LANDSCAPE REVIEW OF NUTRITION SENSITIVE SOCIAL PROTECTION IN THE SADC REGION 2024

Date Signed
English

In the Southern African Development Community (SADC) Region, child malnutrition poses a significant socio-economic challenge, with six out of sixteen Member States exhibiting high stunting prevalence (20% to <30%) and eight showing very high prevalence (≳30%).2 Further, in sub-Saharan Africa (SSA) only 23% of children aged 6 to 23 months meet minimum dietary diversity and 44% meet minimum meal frequency. 3 Three-quarters of Member States report a prevalence of anaemia in pregnant women exceeding 20%, which is a level of public health concern according to the World Health Organization (WHO). 4 Lastly, being overweight in children under five years is a growing concern with five Member States’ prevalence classified as high. 


Addressing this triple burden of malnutrition necessitates a comprehensive systems approach. Food insecurity, poverty, and undernutrition are intricately linked, with malnutrition serving as both a contributing factor to and a consequence of poverty. Social protection emerges as part of a comprehensive package of multi-system interventions to address monetary poverty and lack of availability of nutritious foods as key drivers of malnutrition. Example programmes include food baskets, cash transfers, and meals through school feeding programmes. These initiatives can be made nutrition-sensitive by explicitly integrating nutrition-related objectives, targeting the most nutritionally vulnerable and acting as platforms for additional multi-sectoral nutrition-specific interventions.


AIM AND OBJECTIVES
This study aimed to identify gaps and assess opportunities within existing policy and programmes for nutrition-sensitive social protection in the Region. By focusing on these opportunities, the study looked to showcase case studies of Member States that are making progress in this aspect and provide comprehensive recommendations covering policy, governance structures, implementation, and monitoring and evaluation to support the scale up nutrition-sensitive social protection. This approach is designed to strengthen support for enhanced nutrition outcomes for women and children.

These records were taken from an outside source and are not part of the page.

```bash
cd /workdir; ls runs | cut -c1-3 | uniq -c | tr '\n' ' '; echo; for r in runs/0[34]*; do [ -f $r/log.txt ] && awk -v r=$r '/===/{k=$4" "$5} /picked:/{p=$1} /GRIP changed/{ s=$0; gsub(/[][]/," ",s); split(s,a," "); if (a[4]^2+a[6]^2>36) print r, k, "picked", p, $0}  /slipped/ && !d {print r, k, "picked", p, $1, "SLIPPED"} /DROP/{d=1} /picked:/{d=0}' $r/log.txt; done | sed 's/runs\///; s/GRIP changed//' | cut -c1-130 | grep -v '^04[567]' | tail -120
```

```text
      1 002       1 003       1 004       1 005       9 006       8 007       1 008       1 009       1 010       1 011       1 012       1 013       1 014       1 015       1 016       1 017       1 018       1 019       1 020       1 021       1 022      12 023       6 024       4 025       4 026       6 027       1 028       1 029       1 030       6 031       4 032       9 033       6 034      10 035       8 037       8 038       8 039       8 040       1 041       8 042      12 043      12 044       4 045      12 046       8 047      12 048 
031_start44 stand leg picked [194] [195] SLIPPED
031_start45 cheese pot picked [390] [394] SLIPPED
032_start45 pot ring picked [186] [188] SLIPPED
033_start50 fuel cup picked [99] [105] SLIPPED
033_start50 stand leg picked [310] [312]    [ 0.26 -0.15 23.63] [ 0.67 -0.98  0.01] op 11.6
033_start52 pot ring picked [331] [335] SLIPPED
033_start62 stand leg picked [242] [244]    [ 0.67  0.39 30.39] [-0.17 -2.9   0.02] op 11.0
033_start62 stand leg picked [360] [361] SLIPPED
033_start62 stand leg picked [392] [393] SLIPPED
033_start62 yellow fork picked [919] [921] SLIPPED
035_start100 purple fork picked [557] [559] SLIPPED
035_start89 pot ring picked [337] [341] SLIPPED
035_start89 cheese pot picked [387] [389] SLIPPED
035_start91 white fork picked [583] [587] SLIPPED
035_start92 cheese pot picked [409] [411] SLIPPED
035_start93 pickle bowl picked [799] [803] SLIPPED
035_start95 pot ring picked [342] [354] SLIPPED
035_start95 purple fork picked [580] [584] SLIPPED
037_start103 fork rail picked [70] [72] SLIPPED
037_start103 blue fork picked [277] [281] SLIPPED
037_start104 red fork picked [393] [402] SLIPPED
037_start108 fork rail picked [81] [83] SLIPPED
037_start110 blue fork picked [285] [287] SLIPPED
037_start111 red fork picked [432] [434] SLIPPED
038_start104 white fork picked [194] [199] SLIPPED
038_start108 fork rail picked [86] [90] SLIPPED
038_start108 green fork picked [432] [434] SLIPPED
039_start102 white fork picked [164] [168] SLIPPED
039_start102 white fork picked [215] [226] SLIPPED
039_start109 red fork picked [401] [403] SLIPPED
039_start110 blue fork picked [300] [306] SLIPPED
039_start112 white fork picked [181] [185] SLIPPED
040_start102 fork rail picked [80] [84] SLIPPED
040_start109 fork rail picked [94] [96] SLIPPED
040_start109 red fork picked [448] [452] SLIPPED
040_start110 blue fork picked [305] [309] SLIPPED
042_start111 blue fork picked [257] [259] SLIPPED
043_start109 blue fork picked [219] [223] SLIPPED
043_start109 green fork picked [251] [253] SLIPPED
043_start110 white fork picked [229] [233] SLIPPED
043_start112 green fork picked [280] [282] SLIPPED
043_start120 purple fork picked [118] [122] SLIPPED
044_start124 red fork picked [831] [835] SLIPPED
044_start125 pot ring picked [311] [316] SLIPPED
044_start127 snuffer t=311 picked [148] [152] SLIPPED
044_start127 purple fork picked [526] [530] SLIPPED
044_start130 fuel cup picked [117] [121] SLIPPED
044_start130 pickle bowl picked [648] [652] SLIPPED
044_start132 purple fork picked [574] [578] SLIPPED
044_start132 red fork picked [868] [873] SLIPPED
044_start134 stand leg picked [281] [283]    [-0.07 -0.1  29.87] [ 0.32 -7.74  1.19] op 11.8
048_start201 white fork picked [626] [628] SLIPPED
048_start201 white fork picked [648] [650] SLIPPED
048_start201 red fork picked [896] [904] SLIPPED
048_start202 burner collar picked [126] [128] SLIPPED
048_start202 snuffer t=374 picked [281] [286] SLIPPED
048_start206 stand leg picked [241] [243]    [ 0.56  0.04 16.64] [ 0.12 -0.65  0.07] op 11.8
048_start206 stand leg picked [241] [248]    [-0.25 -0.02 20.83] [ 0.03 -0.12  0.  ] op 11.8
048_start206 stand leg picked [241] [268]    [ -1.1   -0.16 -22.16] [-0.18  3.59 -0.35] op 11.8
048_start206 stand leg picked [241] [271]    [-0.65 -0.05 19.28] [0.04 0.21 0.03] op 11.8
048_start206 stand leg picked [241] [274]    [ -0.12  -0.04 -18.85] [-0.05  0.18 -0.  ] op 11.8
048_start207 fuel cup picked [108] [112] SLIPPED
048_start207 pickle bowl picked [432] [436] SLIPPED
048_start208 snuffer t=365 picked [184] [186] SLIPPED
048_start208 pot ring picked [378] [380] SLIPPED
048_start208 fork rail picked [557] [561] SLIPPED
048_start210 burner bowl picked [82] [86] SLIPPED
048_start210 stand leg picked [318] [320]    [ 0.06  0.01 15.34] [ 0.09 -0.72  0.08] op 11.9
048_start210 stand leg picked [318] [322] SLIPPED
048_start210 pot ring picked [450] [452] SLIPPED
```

Specific objectives included:
1. To provide an overview of the state of nutrition-sensitive social protection policies and programmes in the SADC Region across policy, governance, financing, programmes, and monitoring and evaluation.
2. To identify the most positively impactful maternal and child nutrition indicators and/or promising social assistance programmes reaching nutritionally vulnerable groups across the SADC Region, with a focus on gender-responsive and inclusive approaches and the supporting governance environment in which they have been embedded.
3. To identify innovations in the design, implementation, and monitoring of nutrition-sensitive SPPs in the SADC Region.
4. To determine feasible options for scale-up and dissemination to improve policy and programme design and implementation by embedding both nutrition-specific and nutrition-sensitive interventions into policies and programmes.